Found discarded by the roadside.


It's about 40 inches long overall. It's in rough condition, but it appears to be complete. All there is by way of ID are some decals on top of the fuel tank cowl.


'Silkolene' is a brand of motorcycle lubricating oils. 'Komine' is a Japanese maker of motorcycling gear. Googling 'iRC' gets me 'Internet Relay Chat', which looks quite irrelevant. Maybe the little bike was a trade show promotional item at one time. I'll probably never know.

It looks like the bike's owner may have lost interest in it at some point, and simply left it to sit outside.

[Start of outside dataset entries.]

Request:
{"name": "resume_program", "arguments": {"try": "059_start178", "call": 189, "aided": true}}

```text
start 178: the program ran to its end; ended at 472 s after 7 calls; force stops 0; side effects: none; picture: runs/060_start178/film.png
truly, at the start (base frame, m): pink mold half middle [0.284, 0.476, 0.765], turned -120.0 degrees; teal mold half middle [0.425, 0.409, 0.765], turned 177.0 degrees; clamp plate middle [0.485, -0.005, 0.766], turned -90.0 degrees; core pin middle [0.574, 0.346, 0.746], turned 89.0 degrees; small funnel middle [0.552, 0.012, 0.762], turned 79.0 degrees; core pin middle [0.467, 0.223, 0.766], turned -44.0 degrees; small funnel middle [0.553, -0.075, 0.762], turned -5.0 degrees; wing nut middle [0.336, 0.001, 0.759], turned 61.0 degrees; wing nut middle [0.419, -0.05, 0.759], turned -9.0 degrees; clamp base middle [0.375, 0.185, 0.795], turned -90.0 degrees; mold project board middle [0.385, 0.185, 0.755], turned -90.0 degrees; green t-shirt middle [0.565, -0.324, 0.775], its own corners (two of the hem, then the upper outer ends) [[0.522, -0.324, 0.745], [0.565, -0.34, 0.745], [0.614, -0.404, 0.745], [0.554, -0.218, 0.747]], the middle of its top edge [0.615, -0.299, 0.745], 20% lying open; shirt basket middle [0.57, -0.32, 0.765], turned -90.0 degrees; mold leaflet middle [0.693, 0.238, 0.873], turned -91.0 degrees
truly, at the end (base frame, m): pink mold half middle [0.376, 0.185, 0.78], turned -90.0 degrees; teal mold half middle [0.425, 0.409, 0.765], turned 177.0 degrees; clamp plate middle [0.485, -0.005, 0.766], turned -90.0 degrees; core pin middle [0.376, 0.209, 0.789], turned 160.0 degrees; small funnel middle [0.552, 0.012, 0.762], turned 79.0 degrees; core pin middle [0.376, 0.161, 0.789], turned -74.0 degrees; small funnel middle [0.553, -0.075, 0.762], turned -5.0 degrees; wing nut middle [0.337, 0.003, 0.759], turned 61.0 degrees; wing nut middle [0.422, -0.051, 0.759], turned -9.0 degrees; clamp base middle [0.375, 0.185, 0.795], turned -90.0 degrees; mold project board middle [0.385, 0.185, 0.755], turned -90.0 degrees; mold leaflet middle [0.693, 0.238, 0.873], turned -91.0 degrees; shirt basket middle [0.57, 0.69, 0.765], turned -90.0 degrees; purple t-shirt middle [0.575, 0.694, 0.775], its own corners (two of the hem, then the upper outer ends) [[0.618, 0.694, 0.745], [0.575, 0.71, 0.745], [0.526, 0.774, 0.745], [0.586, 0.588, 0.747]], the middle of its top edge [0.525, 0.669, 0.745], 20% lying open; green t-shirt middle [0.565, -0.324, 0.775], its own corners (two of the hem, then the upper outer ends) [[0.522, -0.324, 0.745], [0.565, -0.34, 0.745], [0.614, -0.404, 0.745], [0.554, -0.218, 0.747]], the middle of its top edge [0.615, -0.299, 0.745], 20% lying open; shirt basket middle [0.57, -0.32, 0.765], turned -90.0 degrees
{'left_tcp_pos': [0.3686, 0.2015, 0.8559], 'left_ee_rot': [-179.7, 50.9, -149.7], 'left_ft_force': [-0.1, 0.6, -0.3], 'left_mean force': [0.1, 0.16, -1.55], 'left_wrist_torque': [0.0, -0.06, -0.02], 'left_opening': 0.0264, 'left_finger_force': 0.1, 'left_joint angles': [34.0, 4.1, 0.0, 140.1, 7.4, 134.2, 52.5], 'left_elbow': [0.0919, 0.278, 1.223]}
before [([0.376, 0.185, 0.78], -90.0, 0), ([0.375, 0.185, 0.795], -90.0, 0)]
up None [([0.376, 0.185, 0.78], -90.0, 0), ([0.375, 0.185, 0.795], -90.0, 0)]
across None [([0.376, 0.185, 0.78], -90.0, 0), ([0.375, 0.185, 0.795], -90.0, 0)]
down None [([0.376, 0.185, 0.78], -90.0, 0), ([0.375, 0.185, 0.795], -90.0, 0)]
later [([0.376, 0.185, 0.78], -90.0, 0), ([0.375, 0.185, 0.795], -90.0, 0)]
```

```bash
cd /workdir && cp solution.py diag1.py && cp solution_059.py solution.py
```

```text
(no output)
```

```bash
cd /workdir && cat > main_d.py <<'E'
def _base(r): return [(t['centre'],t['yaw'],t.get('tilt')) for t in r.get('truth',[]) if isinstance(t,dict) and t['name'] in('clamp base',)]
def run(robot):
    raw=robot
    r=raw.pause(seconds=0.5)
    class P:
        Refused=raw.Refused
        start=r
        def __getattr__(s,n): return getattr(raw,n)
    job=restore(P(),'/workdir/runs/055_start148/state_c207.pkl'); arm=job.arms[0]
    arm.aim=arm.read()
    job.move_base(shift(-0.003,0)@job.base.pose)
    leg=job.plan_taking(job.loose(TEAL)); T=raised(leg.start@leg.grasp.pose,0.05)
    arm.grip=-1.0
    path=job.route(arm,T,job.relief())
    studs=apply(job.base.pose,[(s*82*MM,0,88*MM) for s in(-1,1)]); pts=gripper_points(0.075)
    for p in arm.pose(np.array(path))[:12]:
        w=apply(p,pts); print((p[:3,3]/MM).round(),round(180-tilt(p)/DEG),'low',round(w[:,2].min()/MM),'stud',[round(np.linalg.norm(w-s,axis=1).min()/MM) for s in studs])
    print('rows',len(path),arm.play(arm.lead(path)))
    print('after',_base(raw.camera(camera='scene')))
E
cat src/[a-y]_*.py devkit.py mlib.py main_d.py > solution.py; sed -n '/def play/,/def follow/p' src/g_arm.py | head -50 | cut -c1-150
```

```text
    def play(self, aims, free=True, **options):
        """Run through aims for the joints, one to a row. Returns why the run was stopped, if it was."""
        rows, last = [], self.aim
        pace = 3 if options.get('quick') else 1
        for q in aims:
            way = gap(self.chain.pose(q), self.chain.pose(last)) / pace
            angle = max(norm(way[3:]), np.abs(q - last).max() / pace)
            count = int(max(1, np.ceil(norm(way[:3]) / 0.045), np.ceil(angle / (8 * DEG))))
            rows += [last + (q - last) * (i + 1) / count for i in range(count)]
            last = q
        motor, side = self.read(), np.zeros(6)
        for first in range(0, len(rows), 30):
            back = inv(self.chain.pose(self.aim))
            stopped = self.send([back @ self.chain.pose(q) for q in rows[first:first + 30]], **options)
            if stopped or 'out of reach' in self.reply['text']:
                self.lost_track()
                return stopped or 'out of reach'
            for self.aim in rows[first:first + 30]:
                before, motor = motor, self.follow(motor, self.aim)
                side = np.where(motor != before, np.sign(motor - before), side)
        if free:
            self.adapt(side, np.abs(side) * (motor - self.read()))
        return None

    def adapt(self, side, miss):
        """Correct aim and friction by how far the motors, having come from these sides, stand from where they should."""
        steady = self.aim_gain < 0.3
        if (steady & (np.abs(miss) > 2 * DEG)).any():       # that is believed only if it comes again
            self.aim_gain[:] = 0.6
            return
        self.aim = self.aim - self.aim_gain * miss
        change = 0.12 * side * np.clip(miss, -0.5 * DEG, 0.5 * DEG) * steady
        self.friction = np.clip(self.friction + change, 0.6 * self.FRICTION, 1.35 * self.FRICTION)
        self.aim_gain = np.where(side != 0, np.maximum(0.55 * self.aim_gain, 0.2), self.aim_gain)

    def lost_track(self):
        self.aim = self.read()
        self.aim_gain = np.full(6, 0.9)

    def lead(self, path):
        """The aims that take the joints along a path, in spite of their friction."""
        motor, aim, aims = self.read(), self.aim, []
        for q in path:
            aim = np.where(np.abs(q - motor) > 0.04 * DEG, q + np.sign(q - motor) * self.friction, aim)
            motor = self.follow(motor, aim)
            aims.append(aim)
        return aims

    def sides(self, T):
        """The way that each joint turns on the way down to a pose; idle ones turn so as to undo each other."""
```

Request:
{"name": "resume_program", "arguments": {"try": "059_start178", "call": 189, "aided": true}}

Compression feels good, so it's on with getting some covers off of the bike and checking for spark.

- - -

Fuel Tank Cowl And Seat

The fuel tank's filler cap has to come off. That was very tightly in place -- I had to knock one of the cap's wings CCW, using a piece of hardwood for a punch, to get it to unscrew.


At the very front, it looks like there used to be an M6 fastener, but the cowl has broken away there and the fastener is missing. I'll want to come up with an effective repair for that, so that fastening point can again be operative.


- - -

A 'Washer' For The Front Fastener -- SUNDAY, APRIL 28, 2019

Here's what I came up with so the cowl can have a front fastener again.


I sawed and ground that 'washer' out of 2mm thick steel flat. Getting the shape more-or-less right, and spotting the screw hole location were not easy. I'll paint that piece gloss black.

- - -

At the seat there are four Phillips recess fasteners.


'Got them out with the aid of an impact driver. They're M6 x 16mm truss head screws, No. 3 Phillips recess -- quite rusty. There are 18mm diameter flat washers under the screw heads.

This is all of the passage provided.